2020 has been full of challenges for everyone.  And on top of everything else, we have seen cybercriminals taking advantage of the chaos and increasing their efforts.  Unfortunately for all of us, they have become increasingly successful as well.  For the past several months we have focused on ways to increase our security and awareness in order to prevent a compromise.  But what about when the inevitable occurs and the bad guys break through those measures?

Having a plan can help save the day!  Not only does it serve as a road map to help you navigate a very stressful event, but it can also save you a lot of money in the process.  IBM Security’s 2020 Cost of a Data Breach Report showed that having and testing an Incident Response plan reduced the average cost of a breach by nearly $300,000!  A similar result was obtained for having and testing a business continuity plan.  Taking the time now to think about – and document! – what you would do in the event of a breach or disruption will save you a lot of time, money, and stress later.

So what exactly do I need?

It will take time to put together a comprehensive suite of policies for your firm, don’t worry and just take it slow.  A good place to begin is to simply document your critical business processes and what you would do if something happened to them.  From there you can document items such as an acceptable use policy for employees and data security, how your firm handles Office Equipment Disposal, and what you would do in the event of a breach.

It can be overwhelming to try to put these together all at once.  So don’t!  Start out small and simple.  Then add on over time as you refine your processes and procedures.  The important thing is to get started.  And once you have the policies in place that document your business functions and how you would respond to an incident or a business interruption, take a look at the regulations from other industries to see if there are other areas you may want to document.  A good resource may be the New York Department of Financial Services Cybersecurity Regulation.

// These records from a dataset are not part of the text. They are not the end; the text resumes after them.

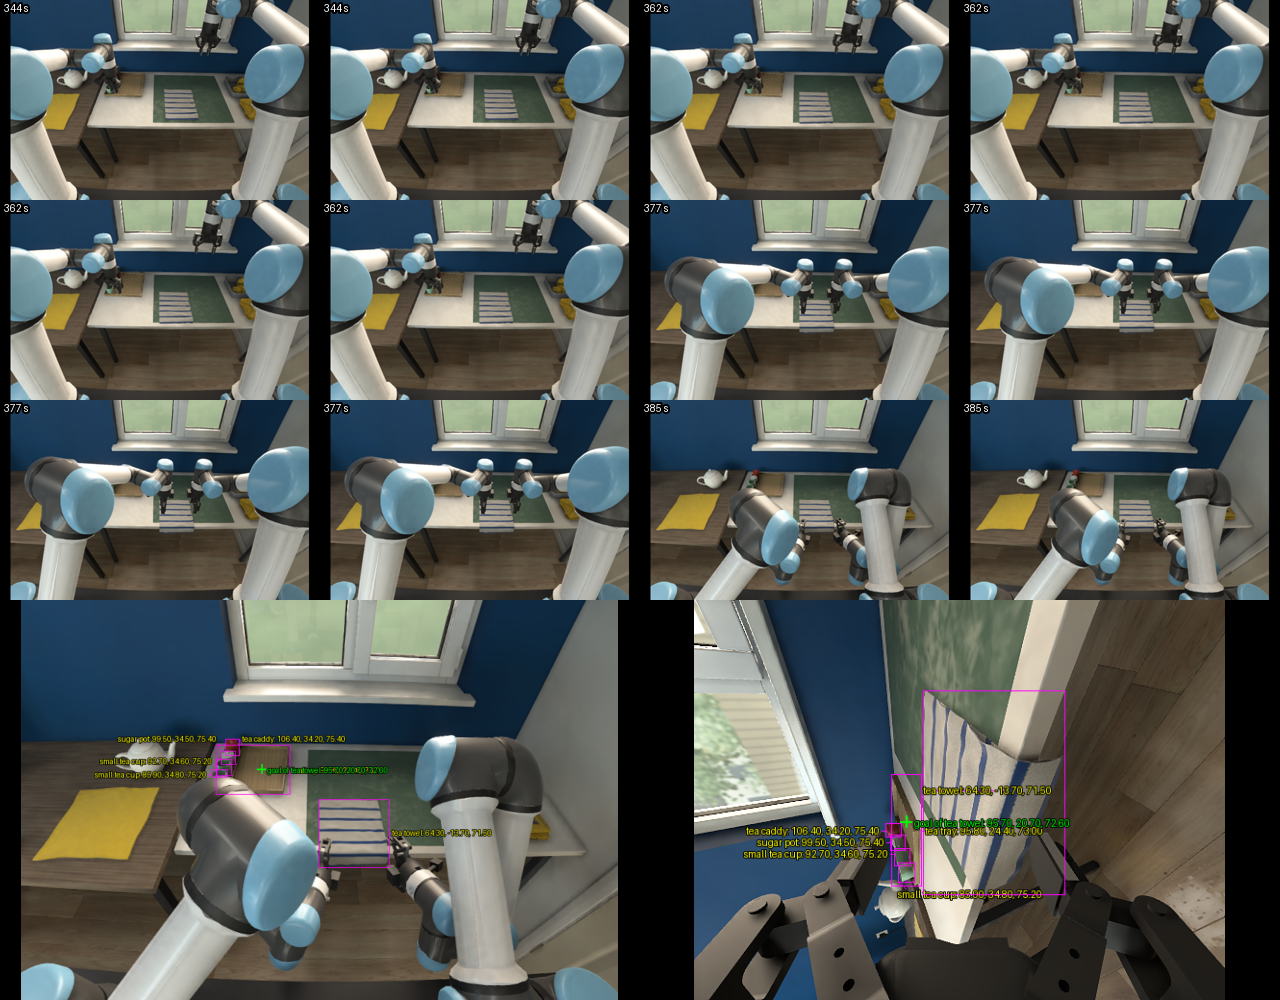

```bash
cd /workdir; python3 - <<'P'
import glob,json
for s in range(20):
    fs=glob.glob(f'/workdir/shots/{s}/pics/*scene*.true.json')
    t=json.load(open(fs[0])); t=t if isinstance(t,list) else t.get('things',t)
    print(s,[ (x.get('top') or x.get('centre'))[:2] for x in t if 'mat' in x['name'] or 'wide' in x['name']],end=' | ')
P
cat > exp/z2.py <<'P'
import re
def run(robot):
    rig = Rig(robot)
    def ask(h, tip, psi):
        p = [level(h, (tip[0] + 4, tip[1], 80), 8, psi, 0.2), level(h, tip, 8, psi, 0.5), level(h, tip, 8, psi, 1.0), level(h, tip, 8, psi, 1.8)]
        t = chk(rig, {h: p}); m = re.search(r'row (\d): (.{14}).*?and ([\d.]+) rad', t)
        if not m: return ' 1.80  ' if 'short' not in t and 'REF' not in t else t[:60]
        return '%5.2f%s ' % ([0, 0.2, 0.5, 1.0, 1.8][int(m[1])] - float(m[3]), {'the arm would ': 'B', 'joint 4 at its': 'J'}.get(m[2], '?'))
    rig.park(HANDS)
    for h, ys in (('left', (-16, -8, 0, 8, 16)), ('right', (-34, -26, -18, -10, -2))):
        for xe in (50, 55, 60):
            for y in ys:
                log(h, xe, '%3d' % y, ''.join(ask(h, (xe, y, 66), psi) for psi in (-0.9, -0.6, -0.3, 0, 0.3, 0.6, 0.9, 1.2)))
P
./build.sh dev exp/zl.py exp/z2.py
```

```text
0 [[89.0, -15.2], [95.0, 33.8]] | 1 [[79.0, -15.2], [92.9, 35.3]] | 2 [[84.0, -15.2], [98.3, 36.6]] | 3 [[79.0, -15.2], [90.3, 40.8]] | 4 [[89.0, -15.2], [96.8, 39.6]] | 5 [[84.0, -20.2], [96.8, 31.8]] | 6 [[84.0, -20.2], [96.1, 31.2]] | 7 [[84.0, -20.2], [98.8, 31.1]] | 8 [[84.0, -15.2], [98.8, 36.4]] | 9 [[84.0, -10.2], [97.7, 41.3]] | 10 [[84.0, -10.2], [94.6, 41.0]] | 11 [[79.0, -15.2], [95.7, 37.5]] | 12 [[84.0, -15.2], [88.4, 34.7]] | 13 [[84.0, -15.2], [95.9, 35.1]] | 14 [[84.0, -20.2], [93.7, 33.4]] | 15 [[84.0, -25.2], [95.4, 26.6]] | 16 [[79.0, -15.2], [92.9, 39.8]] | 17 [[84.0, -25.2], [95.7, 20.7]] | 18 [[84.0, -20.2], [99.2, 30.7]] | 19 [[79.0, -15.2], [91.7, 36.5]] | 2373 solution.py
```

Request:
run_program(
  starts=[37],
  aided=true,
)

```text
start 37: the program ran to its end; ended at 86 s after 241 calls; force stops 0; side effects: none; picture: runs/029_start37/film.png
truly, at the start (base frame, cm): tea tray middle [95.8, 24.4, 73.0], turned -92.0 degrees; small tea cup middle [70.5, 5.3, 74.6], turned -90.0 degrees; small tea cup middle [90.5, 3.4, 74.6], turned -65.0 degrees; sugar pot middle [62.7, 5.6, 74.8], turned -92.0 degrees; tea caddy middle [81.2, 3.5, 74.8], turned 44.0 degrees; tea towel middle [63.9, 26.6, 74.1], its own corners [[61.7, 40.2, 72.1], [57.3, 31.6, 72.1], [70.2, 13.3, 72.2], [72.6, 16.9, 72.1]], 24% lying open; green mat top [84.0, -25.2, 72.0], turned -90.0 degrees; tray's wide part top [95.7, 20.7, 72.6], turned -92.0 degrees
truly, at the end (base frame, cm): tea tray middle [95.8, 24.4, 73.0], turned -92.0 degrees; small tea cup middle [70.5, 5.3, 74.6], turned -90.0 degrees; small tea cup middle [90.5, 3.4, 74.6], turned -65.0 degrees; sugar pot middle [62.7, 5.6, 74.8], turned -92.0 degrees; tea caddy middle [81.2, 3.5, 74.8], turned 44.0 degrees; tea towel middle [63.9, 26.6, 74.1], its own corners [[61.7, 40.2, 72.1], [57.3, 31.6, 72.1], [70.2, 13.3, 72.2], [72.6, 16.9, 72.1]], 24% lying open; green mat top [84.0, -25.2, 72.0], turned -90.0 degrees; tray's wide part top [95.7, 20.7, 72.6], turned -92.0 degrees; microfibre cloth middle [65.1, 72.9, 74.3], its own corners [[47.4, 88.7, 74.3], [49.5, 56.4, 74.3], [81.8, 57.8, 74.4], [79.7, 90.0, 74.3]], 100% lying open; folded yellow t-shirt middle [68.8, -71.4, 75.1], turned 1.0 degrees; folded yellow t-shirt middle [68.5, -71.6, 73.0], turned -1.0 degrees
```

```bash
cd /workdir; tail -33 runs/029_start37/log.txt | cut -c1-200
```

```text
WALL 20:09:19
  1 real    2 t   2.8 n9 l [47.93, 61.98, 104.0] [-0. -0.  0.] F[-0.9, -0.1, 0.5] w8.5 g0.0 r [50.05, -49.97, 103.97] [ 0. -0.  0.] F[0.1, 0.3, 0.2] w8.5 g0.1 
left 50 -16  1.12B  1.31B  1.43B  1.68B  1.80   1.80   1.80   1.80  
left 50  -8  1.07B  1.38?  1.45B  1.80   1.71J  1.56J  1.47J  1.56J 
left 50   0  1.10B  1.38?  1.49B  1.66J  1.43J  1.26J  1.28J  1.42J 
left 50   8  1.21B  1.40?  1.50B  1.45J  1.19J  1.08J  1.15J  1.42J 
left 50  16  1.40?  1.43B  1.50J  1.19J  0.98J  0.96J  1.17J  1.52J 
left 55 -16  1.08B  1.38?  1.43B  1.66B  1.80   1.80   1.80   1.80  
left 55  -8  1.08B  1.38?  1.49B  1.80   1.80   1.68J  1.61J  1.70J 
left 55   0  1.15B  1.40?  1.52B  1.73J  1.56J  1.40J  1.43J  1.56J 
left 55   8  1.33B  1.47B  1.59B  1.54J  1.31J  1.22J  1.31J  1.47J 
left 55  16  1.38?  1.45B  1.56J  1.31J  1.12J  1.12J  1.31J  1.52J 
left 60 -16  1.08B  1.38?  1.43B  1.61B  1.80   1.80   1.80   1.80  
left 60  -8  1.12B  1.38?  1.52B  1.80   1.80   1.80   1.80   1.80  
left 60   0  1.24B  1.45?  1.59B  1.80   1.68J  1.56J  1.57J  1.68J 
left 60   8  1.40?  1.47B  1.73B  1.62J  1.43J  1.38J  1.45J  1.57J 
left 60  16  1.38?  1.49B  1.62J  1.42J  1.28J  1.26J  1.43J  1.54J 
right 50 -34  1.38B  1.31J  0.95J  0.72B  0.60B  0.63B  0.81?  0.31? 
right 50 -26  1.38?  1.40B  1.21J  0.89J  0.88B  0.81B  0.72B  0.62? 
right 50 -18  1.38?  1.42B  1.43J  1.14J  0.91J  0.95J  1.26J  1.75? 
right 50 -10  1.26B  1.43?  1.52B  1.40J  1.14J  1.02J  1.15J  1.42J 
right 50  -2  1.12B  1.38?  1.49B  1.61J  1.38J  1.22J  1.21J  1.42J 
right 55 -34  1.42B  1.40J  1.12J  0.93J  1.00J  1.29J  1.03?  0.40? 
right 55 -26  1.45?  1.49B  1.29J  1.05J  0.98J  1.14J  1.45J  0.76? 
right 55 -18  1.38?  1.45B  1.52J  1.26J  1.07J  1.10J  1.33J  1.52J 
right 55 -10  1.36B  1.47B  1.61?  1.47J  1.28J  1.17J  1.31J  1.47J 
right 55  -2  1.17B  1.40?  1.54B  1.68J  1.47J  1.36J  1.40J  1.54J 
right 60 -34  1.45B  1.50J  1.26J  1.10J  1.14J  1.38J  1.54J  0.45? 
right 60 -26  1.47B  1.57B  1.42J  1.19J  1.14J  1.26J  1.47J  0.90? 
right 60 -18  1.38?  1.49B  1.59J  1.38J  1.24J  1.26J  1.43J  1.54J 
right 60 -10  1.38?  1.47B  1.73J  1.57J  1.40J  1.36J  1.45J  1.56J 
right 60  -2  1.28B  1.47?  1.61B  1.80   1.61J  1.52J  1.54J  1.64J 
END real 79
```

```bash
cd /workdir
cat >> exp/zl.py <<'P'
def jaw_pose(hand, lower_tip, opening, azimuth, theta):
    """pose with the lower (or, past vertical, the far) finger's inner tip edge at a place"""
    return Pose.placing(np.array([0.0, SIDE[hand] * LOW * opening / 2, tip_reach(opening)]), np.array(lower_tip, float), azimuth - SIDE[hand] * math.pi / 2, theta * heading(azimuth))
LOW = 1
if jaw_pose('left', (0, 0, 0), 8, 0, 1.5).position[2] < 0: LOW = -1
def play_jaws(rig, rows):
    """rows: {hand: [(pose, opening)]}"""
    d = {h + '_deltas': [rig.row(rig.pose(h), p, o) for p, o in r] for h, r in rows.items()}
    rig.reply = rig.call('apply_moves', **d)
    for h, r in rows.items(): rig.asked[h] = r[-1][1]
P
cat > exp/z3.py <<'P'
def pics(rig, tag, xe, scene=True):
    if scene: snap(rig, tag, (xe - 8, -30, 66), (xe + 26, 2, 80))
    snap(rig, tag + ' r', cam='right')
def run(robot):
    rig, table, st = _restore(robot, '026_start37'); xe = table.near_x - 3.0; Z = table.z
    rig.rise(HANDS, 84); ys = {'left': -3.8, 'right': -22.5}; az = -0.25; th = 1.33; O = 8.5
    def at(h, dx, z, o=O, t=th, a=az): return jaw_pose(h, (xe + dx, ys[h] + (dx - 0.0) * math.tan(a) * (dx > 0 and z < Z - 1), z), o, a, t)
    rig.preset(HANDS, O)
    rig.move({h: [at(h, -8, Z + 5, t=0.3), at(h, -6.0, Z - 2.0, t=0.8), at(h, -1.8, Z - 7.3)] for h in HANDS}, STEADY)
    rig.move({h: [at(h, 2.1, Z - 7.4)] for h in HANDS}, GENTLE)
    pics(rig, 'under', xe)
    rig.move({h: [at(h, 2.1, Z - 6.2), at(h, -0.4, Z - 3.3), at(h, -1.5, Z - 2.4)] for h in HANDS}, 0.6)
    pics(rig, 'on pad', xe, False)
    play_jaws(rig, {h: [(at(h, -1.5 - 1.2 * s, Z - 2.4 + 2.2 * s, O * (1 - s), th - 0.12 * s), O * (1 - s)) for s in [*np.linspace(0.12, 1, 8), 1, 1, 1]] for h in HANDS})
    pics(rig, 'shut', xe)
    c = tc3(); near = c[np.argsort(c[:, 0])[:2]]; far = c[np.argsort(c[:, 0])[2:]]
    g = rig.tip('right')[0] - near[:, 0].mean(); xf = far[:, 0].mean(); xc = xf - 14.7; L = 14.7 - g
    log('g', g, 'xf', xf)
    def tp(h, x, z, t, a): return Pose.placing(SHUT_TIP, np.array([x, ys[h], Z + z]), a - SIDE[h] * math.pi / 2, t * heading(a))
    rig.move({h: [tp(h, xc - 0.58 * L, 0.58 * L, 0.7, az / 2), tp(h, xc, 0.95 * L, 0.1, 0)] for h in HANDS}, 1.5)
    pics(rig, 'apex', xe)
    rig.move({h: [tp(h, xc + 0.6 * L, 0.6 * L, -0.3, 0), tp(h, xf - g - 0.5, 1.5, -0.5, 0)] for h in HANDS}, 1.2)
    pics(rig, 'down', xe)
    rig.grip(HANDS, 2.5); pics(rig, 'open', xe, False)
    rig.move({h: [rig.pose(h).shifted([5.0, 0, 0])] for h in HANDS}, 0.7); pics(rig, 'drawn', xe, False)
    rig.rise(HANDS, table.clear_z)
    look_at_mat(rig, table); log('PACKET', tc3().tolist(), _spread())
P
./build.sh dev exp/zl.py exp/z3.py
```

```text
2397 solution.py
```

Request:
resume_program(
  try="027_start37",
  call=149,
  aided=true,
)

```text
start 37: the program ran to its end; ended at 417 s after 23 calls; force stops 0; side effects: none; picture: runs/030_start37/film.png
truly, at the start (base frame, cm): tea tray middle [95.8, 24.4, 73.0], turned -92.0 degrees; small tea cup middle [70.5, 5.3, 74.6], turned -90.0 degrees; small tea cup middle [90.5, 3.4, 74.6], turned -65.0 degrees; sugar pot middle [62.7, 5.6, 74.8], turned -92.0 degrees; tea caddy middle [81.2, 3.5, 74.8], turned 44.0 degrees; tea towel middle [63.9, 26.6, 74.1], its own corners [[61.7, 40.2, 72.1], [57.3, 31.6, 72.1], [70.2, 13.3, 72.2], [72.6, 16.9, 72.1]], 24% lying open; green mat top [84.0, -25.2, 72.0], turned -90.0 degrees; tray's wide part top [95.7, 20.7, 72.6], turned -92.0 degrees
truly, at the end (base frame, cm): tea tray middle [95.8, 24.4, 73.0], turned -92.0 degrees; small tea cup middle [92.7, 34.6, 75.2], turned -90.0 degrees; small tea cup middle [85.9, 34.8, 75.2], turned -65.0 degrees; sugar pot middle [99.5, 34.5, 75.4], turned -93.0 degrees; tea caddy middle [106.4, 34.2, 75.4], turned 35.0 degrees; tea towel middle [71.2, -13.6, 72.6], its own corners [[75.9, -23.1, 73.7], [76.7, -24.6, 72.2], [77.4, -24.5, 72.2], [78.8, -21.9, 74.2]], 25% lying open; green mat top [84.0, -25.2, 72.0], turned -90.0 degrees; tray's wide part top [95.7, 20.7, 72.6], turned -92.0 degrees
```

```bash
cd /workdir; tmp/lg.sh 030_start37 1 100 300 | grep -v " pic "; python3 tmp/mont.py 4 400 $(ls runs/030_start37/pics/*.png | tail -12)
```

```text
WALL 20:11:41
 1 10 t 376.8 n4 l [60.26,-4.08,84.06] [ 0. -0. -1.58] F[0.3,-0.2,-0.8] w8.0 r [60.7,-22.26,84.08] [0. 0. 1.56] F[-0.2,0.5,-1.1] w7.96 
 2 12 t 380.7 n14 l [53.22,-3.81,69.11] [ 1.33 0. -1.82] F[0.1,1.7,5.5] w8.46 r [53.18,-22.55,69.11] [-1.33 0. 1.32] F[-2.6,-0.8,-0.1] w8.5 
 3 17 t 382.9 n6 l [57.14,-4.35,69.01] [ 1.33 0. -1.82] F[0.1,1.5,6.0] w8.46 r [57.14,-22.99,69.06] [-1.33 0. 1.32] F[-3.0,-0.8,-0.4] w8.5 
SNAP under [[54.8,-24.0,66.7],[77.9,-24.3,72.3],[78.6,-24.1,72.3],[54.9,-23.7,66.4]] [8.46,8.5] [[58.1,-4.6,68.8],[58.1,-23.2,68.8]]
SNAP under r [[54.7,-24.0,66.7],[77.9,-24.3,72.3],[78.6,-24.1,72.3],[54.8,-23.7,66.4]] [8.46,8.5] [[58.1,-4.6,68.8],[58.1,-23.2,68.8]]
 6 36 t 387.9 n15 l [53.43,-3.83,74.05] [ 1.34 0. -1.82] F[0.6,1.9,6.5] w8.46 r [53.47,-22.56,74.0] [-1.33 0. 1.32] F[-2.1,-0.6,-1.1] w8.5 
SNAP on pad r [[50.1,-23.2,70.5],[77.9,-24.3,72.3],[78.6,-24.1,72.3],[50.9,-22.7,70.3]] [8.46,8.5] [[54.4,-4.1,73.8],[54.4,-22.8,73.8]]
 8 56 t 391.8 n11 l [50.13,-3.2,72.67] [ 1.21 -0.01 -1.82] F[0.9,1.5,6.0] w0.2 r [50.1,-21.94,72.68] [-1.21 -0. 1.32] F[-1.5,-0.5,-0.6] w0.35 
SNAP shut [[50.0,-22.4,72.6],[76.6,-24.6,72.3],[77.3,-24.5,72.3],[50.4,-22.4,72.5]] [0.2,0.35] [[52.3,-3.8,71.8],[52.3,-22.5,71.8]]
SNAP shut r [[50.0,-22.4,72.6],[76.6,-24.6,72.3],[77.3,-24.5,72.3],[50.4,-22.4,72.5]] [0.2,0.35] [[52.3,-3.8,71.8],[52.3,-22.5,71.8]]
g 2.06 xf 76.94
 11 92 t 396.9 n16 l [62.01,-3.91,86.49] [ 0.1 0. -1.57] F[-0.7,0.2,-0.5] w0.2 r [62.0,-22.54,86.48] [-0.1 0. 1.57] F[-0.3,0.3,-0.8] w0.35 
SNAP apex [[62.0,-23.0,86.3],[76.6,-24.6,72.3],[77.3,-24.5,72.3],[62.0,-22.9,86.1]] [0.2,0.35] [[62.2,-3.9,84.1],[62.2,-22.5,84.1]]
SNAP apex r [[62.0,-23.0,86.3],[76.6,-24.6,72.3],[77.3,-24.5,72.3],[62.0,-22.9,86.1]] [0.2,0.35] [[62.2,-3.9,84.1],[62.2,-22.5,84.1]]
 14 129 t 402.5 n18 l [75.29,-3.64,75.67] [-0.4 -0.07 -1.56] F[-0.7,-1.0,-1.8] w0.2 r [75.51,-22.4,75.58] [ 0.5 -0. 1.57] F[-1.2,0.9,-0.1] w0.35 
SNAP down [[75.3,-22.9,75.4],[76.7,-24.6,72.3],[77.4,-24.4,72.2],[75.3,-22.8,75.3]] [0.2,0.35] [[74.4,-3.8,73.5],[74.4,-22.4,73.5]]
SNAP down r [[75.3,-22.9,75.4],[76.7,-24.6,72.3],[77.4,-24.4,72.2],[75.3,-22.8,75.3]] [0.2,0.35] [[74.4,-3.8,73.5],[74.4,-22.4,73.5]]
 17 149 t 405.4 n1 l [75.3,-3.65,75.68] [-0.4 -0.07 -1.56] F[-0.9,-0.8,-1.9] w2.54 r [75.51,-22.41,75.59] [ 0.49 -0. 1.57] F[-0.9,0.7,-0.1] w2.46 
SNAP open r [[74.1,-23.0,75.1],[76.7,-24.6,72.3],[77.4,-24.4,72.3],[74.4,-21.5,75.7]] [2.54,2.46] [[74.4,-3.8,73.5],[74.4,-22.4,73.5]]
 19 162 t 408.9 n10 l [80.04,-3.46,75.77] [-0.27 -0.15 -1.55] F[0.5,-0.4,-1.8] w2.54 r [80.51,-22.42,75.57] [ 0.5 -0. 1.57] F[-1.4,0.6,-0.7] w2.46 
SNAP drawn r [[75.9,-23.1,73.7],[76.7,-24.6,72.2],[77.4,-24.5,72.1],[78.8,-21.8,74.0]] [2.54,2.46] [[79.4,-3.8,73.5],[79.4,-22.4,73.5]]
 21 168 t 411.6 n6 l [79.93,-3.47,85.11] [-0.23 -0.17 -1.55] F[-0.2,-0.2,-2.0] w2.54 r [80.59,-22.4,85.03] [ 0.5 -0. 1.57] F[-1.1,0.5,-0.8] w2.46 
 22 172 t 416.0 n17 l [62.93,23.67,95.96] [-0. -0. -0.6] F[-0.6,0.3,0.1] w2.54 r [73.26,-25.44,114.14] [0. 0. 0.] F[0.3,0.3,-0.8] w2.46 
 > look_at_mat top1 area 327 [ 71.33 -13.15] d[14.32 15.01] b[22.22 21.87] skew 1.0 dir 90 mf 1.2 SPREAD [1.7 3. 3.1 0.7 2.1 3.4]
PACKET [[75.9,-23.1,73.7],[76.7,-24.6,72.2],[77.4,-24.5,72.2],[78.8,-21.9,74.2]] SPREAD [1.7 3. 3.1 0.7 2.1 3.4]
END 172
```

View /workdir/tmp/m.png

But isn’t there just a quick form out there I can use?

Well, sort of.  There are forms available – and we have examples in our Practice Guides – but there is a catch.  Since these policies and plans are a roadmap for what you will do in the event of a breach, it is critical that they are customized for the technology, risks, operations, and people within your organization.  You can make them even more effective by specifically addressing common scenarios such as a successful phishing email, a business email compromise scam, a ransomware attack on your systems, or a denial of service attack on your website.  Imagine how much easier it will be to respond to an incident if you only have to open to that page in your playbook and follow the steps!

Once you have these plans in place, the work does not stop there.  Just like we practice fire drills so we know what to do if a fire occurs and can identify areas of weakness in those plans, you should annually test your security related policies and plans.  Through this testing you will likely find areas that can be improved and ensure they are kept up to date with any changes in technology, employees, vendors, etc.  You may even consider hiring a company to test your procedures and safeguards by trying to break into your network.  These vulnerability and penetration tests can serve as a checklist for areas that may need attention.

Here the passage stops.